1. The complaint avers that plaintiff was engaged in the business of selling grain, on commission, in the city of Baltimore, Maryland, under the name of Charles England & Co., and defendants were partners, doing business under the firm name of Duffy & Harrington, at Otterbein, Indiana, and engaged in buying and selling grain; that in August, 1907, defendants shipped several carloads of oats to Baltimore, billed to themselves, and attached to the bills of lading drafts on plaintiff, in the aggregate sum of $3,900, and forwarded them to a Baltimore bank; that plaintiff refused to honor the drafts, and thereupon, after negotiations between plaintiff and defendants, three of the drafts were [578]*578reduced in amount, and accepted and paid by plaintiff; but be refused to honor the other four, unless further reductions were made, because, as plaintiff informed defendants, the aggregate amount of the drafts exceeded the aggregate value of the oats; that thereupon defendants telegraphed to plaintiff to

“Handle seven cars. If we have overdrawn on you, make draft on us.”

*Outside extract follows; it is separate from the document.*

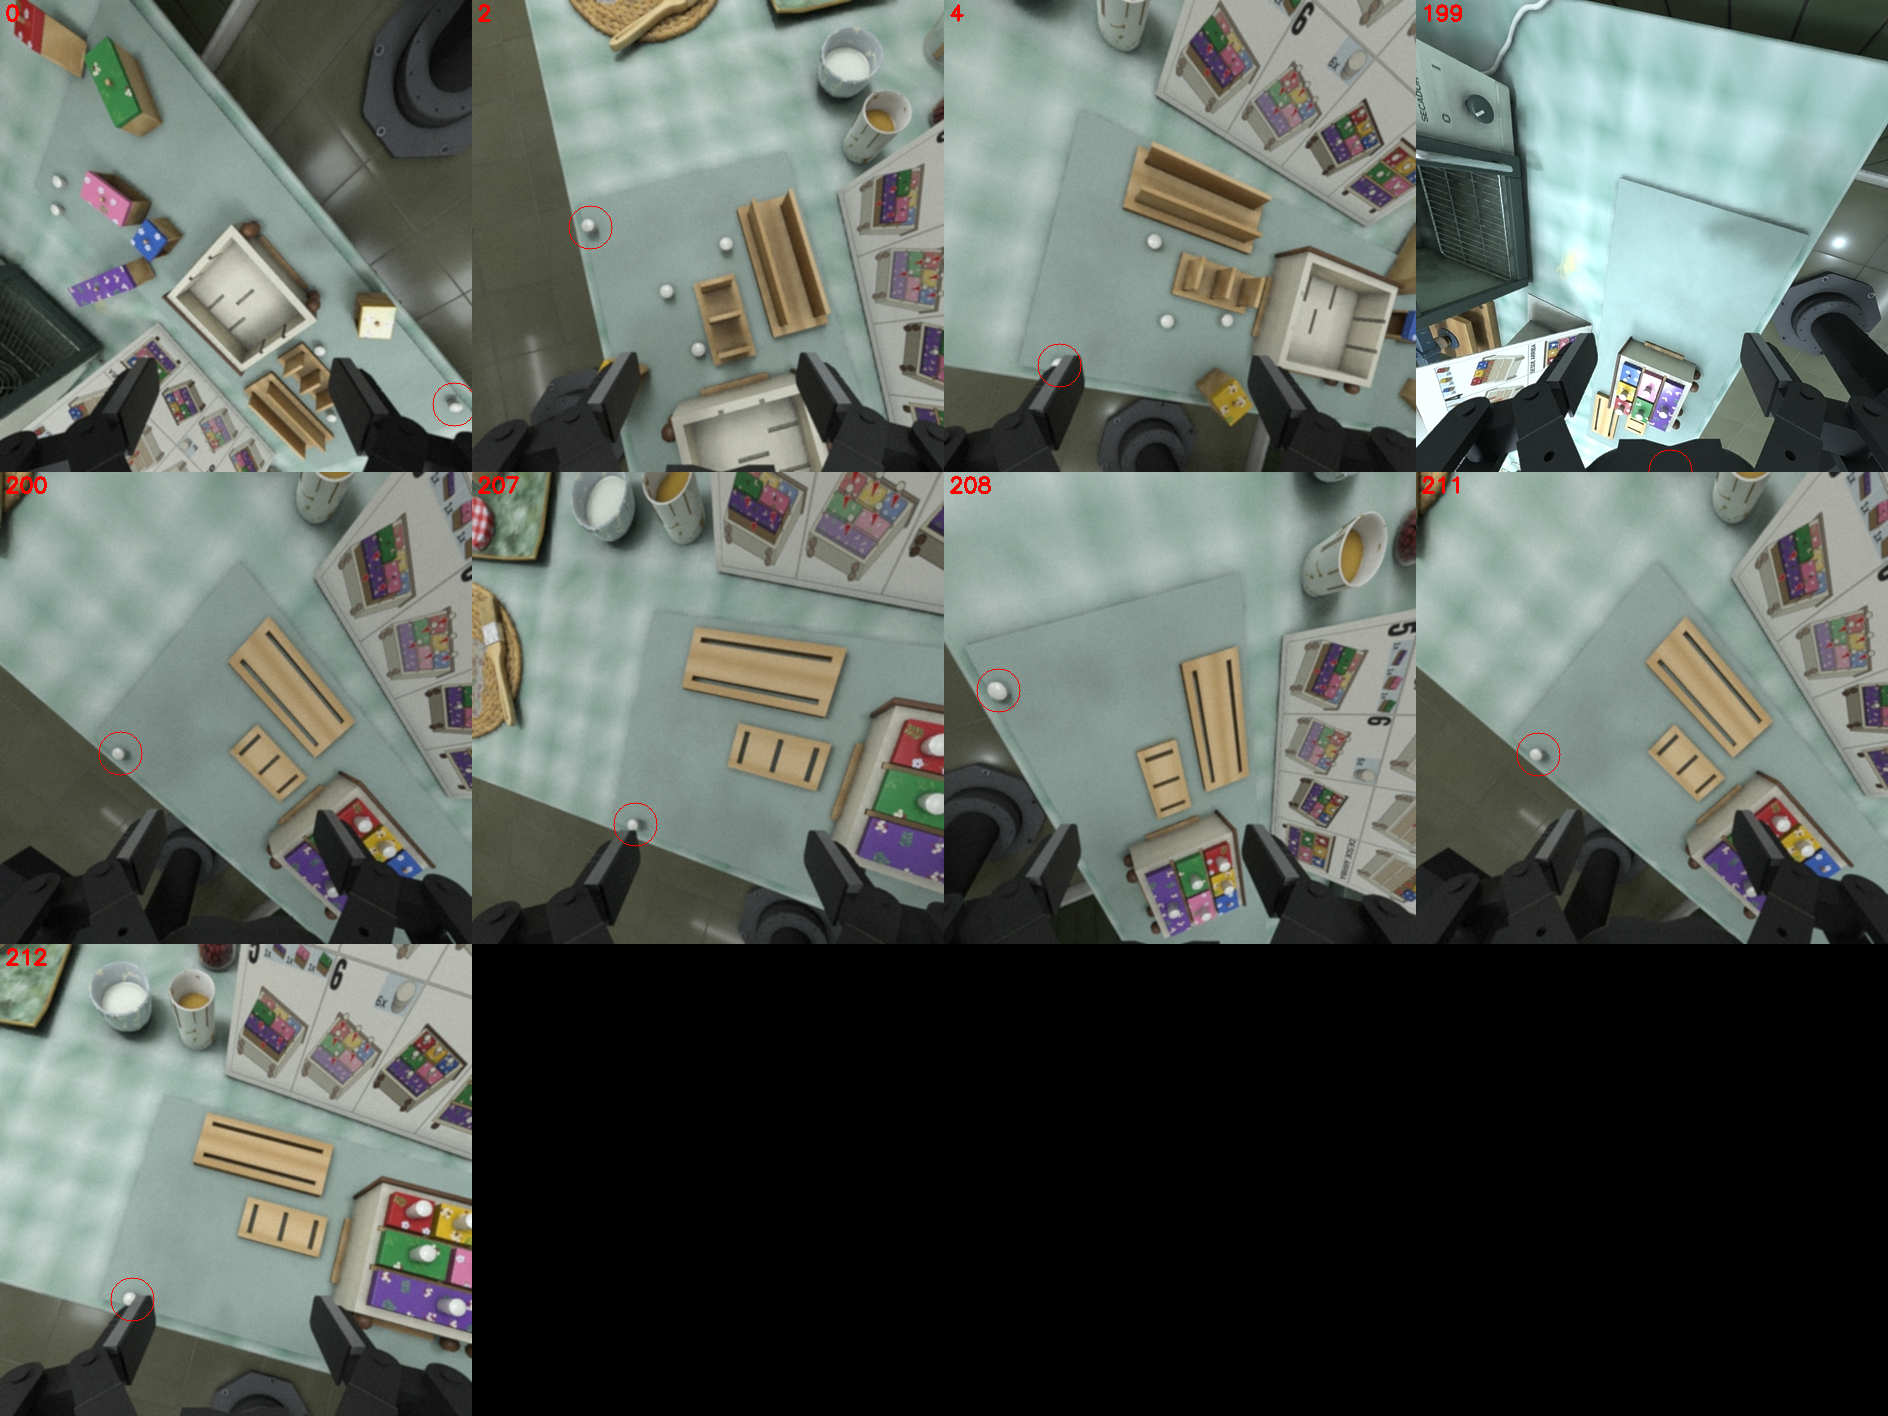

That on the receipt of this, plaintiff paid the remaining four drafts; that the aggregate amount paid on the seven drafts was $3,681.72, which sum was paid to defendants as an advancement or loan on the grain, until it could be sold, and was not paid as the purchase price of the oats; that plaintiff never purchased the oats, and never received them for any other purpose than to sell them on commission for the benefit of defendants.

It is alleged that when the oats arrived they were damp, musty, of light weight and stained, and were not marketable; that plaintiff caused them to be handled and dried, so that they could become graded and marketable; that from time to time thereafter plaintiff received various bids for the oats, which he submitted to defendants, but they refused: to authorize plaintiff to sell the oats on the bids received. Plaintiff continued submitting to defendants bids received by him, until November 29, 1907, when he notified defendants that unless $500 was paid by December 3, 1907, he would proceed to sell said oats, for defendant’s account and risk, on the open market at Baltimore; that said sum represented the excess of the amount paid on the drafts above the market value of the oats at that time; that defendants failed to pay the $500, or any part thereof, and on December 3, 1907, plaintiff did sell the oats for the highest price obtainable therefor; that the net proceeds of the sale amounted to $3,138.35. An itemized statement of the gross amount received at the sale, and the freight, inspection, in[579]*579suranee, storage, commission, etc. — expenses paid therefrom —are set forth in the complaint.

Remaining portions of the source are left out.